It’s all over the news: “He put himself through school. He had a successful 8-year career in the Air Force. After the service, he landed a high profile position with an American finance company in India. But in 2003 at age 38, Kirk Murphy took his own life. A co-worker found him hanging from the fan of his apartment in New Delhi. His family has struggled for years to understand what happened.” –Scott Bornstein
WOW slow down, read the article and get back to me because I need a minute to gather my thoughts. What just happened? First off they’re saying that Dr. Rekers’ aversion therapy (although now proven to harm more then help) is quoted a success in a number of sources world wide, that through his quest to cure little effeminate boys he himself had male escorts, and to top it off although the information isn’t up front he was discovered to be a religious man (Science and religion? That’s some soap box!). I’m going to ask it, how did we let him and his hurt get so far? It’s the overarching question but it’s the least of the issues that jumps out at me as I read more of the article:
“‘It left Kirk just totally stricken with the belief that he was broken, that he was different from everybody else,’ she recalled. ‘He even ate his lunch in the boy’s bathroom for three years of his high school career, if you want to call it that.'” –Scott Bronstein
What we are looking at are the devastating pieces of an assumed “right” identity and a misuse of authority to bend that identity back to where it “should” be. This insistence on altering what doesn’t require change continues to happen in our daily world; in schools where the word “gay” is banned, in churches where the word “homosexual” is as condemning as the act itself, and even in the common phrases we’ve come to adapt into our vernacular, ie: “that’s so gay…” From these varying perspectives whatever is queer is already assumed to be a degree of evil. So I ask this question: If the natural YOU is condemned from the start, how do you escape yourself?

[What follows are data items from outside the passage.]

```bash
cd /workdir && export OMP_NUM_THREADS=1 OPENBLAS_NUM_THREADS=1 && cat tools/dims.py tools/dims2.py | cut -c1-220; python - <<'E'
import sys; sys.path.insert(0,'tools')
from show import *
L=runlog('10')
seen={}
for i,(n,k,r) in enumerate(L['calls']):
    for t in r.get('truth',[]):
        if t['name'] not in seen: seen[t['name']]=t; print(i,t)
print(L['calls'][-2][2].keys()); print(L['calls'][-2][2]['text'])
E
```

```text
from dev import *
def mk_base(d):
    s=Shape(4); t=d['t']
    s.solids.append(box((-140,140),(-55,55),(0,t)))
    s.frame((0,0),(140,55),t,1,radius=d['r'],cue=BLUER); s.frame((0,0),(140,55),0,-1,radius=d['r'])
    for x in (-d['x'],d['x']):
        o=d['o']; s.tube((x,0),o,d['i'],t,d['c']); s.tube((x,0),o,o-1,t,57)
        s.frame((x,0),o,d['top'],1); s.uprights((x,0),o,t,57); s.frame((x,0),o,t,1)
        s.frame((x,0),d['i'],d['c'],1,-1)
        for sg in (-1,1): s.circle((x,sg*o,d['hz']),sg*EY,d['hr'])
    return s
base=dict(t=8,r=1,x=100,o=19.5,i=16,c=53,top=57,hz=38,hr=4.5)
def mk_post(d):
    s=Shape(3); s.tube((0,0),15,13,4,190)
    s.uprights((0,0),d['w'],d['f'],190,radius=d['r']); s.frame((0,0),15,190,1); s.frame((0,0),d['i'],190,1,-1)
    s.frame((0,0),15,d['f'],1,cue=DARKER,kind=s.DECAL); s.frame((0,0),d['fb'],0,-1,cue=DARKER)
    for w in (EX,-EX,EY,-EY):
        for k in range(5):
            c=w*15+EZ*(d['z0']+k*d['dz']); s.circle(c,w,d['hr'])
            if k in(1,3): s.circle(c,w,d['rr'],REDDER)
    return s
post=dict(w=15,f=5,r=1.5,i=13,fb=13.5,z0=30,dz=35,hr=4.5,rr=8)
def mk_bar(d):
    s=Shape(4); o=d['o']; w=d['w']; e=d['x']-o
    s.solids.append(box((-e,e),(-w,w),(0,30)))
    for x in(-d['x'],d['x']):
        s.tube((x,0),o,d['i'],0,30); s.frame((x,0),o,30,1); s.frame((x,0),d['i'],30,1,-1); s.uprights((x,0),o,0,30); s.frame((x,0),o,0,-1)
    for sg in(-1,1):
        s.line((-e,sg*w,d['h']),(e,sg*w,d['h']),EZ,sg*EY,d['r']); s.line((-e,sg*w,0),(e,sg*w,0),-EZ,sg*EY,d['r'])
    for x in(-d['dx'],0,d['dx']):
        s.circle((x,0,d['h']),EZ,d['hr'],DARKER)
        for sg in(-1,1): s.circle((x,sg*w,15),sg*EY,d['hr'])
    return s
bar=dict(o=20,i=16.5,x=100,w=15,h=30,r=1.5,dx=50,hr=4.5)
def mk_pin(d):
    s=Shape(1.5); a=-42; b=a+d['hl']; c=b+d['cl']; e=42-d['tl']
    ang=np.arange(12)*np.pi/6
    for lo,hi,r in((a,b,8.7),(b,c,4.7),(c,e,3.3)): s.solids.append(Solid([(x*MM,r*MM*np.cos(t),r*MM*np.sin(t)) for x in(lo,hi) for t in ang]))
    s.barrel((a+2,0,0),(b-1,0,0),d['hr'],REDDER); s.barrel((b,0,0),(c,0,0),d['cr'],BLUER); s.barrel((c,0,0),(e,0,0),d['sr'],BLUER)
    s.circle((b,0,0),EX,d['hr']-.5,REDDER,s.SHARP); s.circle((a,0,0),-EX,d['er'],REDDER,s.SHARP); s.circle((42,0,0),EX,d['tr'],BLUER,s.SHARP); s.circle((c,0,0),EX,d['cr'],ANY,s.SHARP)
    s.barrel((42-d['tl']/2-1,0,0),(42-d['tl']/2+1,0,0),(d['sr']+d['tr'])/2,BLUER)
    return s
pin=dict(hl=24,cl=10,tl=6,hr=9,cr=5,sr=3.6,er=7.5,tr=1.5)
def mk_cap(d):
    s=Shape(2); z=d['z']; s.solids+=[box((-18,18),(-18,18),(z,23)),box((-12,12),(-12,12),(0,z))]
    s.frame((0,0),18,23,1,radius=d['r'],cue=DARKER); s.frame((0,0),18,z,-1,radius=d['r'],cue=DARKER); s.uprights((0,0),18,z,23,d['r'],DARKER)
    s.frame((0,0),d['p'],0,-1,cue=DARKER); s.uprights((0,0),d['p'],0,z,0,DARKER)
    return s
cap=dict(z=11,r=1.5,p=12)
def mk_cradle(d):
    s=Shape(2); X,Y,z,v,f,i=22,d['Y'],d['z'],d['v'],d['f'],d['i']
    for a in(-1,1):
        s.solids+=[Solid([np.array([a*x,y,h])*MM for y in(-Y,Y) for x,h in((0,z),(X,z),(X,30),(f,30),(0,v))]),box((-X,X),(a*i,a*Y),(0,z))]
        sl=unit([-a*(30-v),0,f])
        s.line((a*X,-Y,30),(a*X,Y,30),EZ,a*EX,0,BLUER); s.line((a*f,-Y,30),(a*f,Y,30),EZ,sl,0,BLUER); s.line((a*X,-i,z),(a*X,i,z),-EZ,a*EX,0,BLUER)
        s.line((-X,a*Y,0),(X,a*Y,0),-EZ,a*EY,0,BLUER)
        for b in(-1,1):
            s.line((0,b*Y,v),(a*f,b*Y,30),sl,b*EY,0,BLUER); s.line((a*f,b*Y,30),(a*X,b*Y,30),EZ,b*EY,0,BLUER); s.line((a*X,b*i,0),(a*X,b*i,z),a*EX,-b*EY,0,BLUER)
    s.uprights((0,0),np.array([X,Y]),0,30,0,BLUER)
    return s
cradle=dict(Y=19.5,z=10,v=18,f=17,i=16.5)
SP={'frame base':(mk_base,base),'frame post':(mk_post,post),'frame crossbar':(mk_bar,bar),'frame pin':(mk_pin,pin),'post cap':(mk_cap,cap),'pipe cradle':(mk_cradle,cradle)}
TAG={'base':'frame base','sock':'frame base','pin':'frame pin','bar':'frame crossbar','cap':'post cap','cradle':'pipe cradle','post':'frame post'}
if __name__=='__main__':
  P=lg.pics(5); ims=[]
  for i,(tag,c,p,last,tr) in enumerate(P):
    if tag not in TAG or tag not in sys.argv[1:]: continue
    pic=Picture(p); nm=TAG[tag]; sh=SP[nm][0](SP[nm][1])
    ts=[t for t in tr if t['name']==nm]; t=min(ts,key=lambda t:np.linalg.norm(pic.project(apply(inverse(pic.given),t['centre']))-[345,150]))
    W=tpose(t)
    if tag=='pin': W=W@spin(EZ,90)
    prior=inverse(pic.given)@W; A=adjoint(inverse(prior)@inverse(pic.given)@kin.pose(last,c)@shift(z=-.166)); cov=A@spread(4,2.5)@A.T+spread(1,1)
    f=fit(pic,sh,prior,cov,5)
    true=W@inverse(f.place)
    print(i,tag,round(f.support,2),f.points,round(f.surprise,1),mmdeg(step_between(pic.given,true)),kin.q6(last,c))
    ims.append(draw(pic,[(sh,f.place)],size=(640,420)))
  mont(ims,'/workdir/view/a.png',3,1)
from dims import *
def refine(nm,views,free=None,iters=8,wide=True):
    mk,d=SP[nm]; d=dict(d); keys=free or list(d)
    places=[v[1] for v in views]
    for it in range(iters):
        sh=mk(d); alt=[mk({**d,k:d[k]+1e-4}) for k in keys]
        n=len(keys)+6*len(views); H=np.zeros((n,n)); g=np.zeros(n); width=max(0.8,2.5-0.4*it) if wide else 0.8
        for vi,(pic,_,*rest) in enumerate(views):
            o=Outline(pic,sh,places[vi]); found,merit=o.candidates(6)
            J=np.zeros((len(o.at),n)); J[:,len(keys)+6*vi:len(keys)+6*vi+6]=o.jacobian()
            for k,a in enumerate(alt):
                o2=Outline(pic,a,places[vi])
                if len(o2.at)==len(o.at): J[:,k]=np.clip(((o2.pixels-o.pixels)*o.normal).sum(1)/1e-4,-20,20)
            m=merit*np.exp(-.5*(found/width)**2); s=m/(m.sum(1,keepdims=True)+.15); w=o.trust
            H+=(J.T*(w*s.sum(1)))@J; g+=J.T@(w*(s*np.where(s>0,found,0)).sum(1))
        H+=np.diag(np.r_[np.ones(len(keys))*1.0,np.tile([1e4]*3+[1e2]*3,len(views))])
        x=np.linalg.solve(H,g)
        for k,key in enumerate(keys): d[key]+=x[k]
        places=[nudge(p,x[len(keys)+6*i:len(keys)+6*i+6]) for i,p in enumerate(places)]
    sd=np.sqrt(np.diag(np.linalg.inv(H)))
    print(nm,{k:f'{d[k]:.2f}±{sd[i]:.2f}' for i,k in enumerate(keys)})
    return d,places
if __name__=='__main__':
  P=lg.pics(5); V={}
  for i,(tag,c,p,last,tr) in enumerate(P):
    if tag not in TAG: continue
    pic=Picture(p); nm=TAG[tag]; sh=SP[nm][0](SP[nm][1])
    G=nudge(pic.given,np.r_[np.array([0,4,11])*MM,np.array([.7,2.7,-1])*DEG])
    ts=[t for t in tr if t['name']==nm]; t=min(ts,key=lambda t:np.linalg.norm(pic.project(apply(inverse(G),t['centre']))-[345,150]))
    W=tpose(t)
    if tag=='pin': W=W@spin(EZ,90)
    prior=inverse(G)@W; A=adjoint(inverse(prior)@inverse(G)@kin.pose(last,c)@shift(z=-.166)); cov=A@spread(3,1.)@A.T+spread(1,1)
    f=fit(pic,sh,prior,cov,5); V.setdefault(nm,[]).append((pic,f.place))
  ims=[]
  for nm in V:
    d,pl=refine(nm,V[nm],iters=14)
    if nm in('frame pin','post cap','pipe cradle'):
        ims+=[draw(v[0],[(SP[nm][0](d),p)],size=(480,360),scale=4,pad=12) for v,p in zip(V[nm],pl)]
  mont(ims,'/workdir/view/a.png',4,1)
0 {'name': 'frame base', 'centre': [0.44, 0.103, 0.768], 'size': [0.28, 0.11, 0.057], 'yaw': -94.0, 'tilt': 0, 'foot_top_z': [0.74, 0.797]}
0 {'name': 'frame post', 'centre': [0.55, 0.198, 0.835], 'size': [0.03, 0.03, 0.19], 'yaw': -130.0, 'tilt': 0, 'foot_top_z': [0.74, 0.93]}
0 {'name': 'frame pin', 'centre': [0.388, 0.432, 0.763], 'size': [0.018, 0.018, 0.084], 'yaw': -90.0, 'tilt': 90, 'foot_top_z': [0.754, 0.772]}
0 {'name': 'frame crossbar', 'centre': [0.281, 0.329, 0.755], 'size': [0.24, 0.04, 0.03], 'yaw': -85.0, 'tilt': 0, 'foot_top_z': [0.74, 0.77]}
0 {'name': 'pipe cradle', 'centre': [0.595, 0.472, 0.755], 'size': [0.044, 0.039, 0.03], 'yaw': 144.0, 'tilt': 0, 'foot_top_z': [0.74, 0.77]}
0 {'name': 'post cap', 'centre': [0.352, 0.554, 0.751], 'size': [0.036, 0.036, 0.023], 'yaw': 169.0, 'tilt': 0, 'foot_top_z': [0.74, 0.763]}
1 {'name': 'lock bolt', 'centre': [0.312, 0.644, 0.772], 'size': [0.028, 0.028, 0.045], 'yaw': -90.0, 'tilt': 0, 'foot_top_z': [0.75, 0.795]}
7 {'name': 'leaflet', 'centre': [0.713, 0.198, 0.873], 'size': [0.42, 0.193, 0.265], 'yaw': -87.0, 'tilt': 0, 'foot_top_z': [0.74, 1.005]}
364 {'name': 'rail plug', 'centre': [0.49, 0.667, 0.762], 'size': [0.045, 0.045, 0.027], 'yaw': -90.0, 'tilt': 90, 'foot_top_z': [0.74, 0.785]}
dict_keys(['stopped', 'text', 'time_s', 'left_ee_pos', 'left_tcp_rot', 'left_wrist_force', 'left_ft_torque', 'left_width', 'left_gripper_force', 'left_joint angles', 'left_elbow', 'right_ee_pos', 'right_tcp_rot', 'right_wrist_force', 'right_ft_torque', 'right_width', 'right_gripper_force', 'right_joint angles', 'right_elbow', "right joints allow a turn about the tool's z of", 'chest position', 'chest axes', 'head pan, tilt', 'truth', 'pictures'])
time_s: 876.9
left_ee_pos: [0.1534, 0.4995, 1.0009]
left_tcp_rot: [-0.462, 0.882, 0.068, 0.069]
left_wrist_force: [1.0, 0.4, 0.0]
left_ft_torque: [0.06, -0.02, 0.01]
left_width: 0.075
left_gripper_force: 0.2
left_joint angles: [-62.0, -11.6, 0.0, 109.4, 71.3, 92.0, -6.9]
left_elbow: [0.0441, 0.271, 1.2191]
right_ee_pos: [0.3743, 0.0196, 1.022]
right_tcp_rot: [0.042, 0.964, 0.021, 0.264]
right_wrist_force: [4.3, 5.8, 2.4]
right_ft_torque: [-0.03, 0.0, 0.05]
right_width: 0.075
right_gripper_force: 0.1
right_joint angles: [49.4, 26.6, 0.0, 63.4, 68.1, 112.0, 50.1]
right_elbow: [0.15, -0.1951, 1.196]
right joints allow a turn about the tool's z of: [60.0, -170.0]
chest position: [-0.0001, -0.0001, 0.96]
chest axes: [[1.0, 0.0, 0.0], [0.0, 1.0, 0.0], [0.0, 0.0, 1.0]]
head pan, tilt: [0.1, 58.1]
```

To be truthful all of these scenarios where queer equals taboo sound a lot like Ex Gay Ministries, where an alternate understanding of identity is assumed and insisted upon. But at least in Ex Gay Ministries there is a forseen goal. Yes it’s an unattainable goal, but it is blatant and perceived to be achievable. Much like Dr. Rekers’ therapy Ex Gay Ministries require youth and young adults to detach themselves from their sexual desires in order to attain a higher religious calling. Usually that calling is to remain celibate for the rest of their lives, which is not a cure at all (ahem, “aversion therapy”). In schools, governmental laws, and so on there just seems to be a lot of ambiguous reasoning as to why queer equal rights is still on the agenda. We don’t understand the silence, but it still hurts as much as words do.
All the pain and suffering caused by Dr. Rekers and his therapy represents a difficult stage in each queer young adult’s life that the Kit might help prevent. Kirk had grown to be such an amazing man. In the end success didn’t matter because he had lost something so dear to himself; his identity. If you’ve been to church then you know the quote, “What good is it for someone to gain the whole world yet lose their soul?” What we are arguing today is what made Kirk finally crumble. The article assumes that it was his boyhood foundation that was set with cracks too faulty to support a grown man. In essence, the stripping of his sexual identity at such a young age left him to be a ticking time bomb, even after he had achieved a worldly definition of success.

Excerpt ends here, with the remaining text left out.